Rural counties had a higher crash rate than more urban counties over the last 1o years, information released to the Logan and Champaign County Regional Planning Commission this week showed.

“Drivers are just going faster. Typically 25 or 35 mph on an urban road and typically 55 mph on a rural road, and the roads are narrower,” Clark County Engineer John Burr said.

Logan County’s crashes per vehicle miles traveled, a measure of how much traffic is flowing along a roadway during an average 24-hour period, was more than Champaign and Clark.

Champaign and Clark have been routinely under under Ohio’s crash average, but well above the national.

Logan and Champaign counties work with Union County under the Logan-Union-Champaign Regional Commission that is currently working with the Miami Valley Regional Planning Commission to lower those numbers.

“We are going to dig deeper into these numbers to hopefully get them down,” MVRPC Director Brian Martin said.

Martin presented the information at the LUC commission’s dinner Thursday night.

Martin explained in rural communities you have less people driving, but often the number of crashes are similar to more urban areas.

“There are a variety of factors that go into this. Deer, alcohol and human error,” Martin said.

He is working to create a Transportation Planning Document for the LUC to address issues like Logan County’s above-average crash rate calculation.

He said it will be up to the counties to work together to make improvements to make the roads safer and efficient.

Burr said there isn’t funding to keep up with all the road improvements needed.

He is currently working on a project on Lower Valley Pike, and to add a safety zone that includes a rumble strip on the side will cost more than $6 million.

He noted that number is higher than usual because there are three bridges along that stretch, but, on average, to widen a road to make it safer costs around $750,000 a mile.

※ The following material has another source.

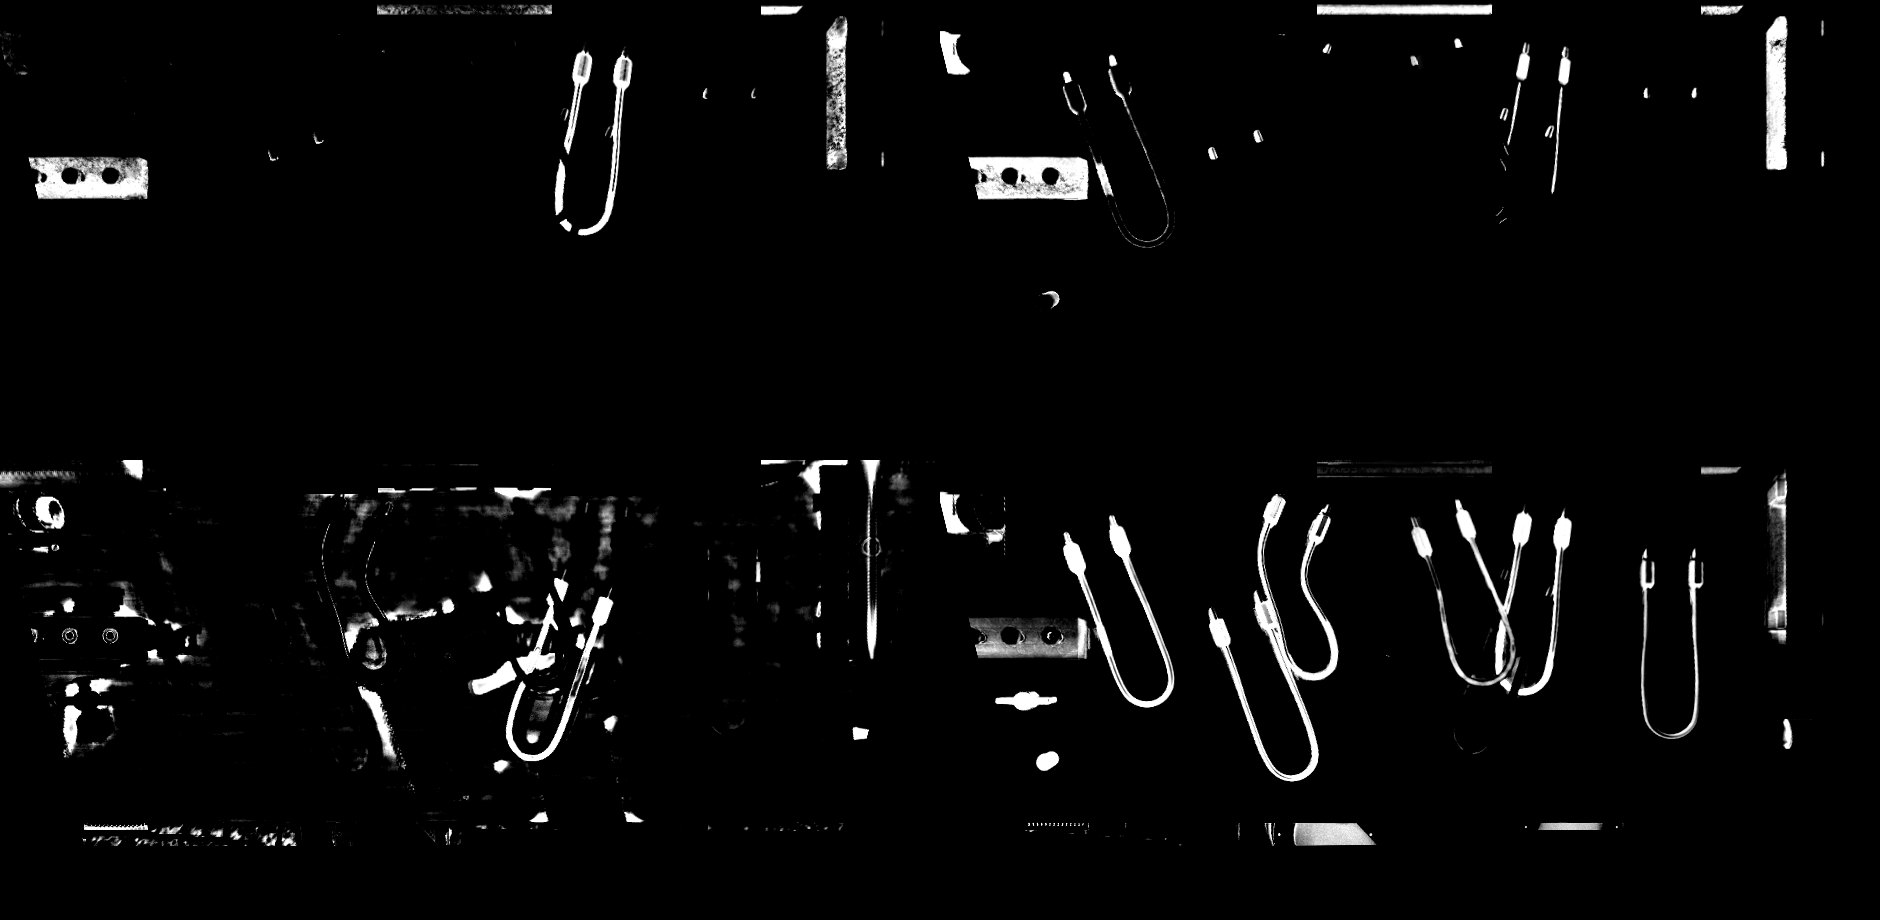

Burr said the increasing cost of fuel has contributed to rise in the cost of asphalt in recent years, because fuel is involved in several parts of the process to expand a road.

In Springfield, Bechtle Avenue and First Street had the most crashes from 2010 to 2012, 106, and the intersection of Burnett and Main was second with 67.

A study by the Clark County-Springfield Transportation Coordinating Committee published this year highlighted how much more a rural county crash costs society compared to an urban crash in total economic impact to property and life.

A rural head-on crash costs society $207,656 and as opposed to $84,538 for a urban head-on crash, the study said.

“It costs more to society mainly because the crashes happen at such higher speeds,” TCC Administrative Assistant Melanie Runkel said.